Spielsucht: Welche Möglichkeiten gibt es zum Schutz?

Eine Schachtel Tabletten mit dem Aufdruck Facebook

Live Casino Poker, Casino Spiele und Videospiele machen viel Spaß. Jedoch besteht auch immer wieder die Möglichkeit, dass der eine oder andere Spieler ein Suchtverhalten an den Tag legt. Wer nur mit Spielgeld spielt, verliert am Anfang zwar kein Geld, aber auch hier kann die Sucht zu einem Problem werden, sodass der Alltag sich nicht mehr bewerkstelligen lässt. Beispiel: Die Arbeit wird vernachlässigt, manche passen auf ihre Kinder nicht mehr auf oder vereinsamen in den eigenen vier Wänden. Wir geben Ihnen Tipps, was Sie gegen die Spielsucht tun können und wie Sie sich davor schützen.


Setzen Sie sich ein Limit beim Spielen im Casino oder ein Zeitlimit bei Online Spielen

Limits sind wichtig und dies in jeder Hinsicht. Spielen Sie um Geld, limitieren Sie am besten die Einsätze. In den meisten Casinos ist es möglich, beispielsweise ein Limit pro Tag, Woche oder Monat zu setzen. Falls Sie bereits gefährdet sind und es bemerken, lassen Sie sich im Casino sperren, bevor Sie noch mehr Schulden machen. Auch dies ist meist im Spielerkonto möglich. Falls nicht, wenden Sie sich an den Kundenservice. Dieser hilft Ihnen gerne weiter und berät Sie. Auch gibt es meist auf Casinoseiten Tipps zum verantwortungsvollen Spielen. Lesen Sie sich diese Tipps durch und setzen Sie diese bei Bedarf um.

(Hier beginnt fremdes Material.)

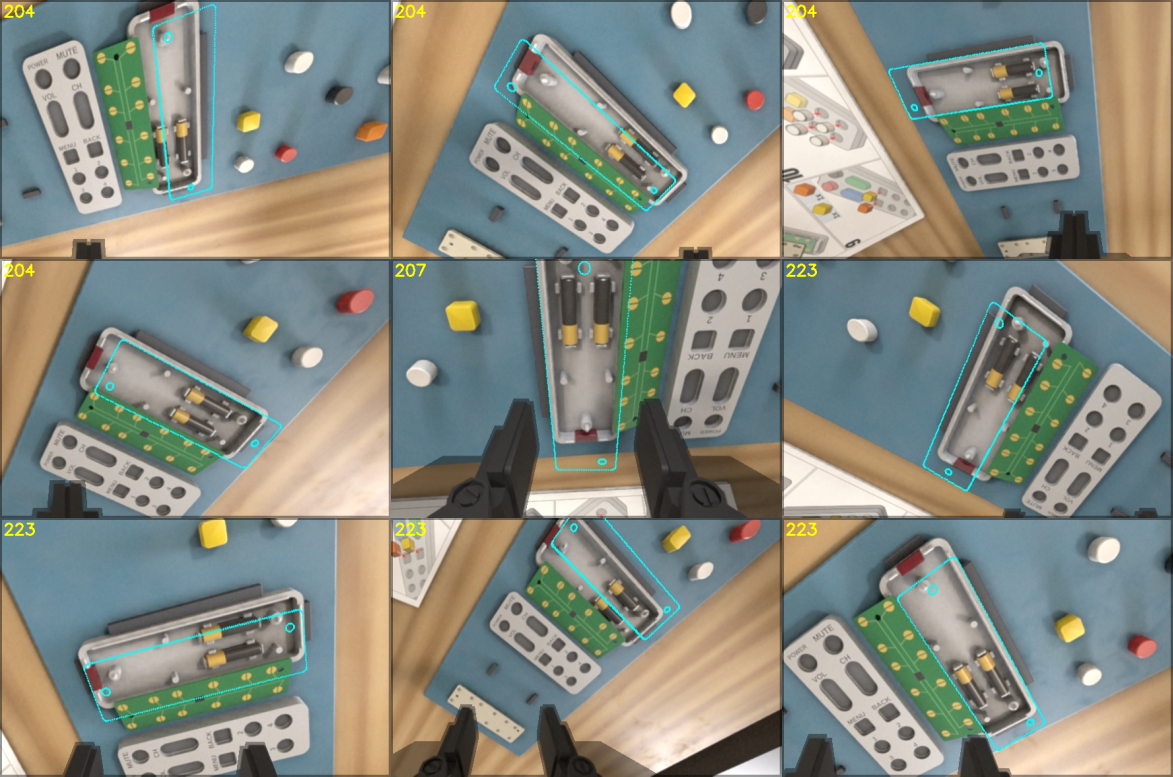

Spielen Sie Online Spiele am Handy oder im Web, sollten Sie sich ein Zeitlimit setzen. Es gibt beispielsweise Browser bzw. Apps, die Sie daran erinnern, dass Sie jetzt aufhören sollten. Bei vielen Handyspielen können Sie nur so lange Spielen, wie Sie Energie haben. Dieses Feature finden wir persönlich ziemlich praktisch, weil es einem dadurch automatisch zum Aufhören zwingt. Es gibt natürlich auch eine Suchtgefahr durch Videospiele, wenn Sie beispielsweise Playstation oder Nintendo spielen. Hier müssen Sie sich selbst zügeln. Stellen Sie sich den Wecker.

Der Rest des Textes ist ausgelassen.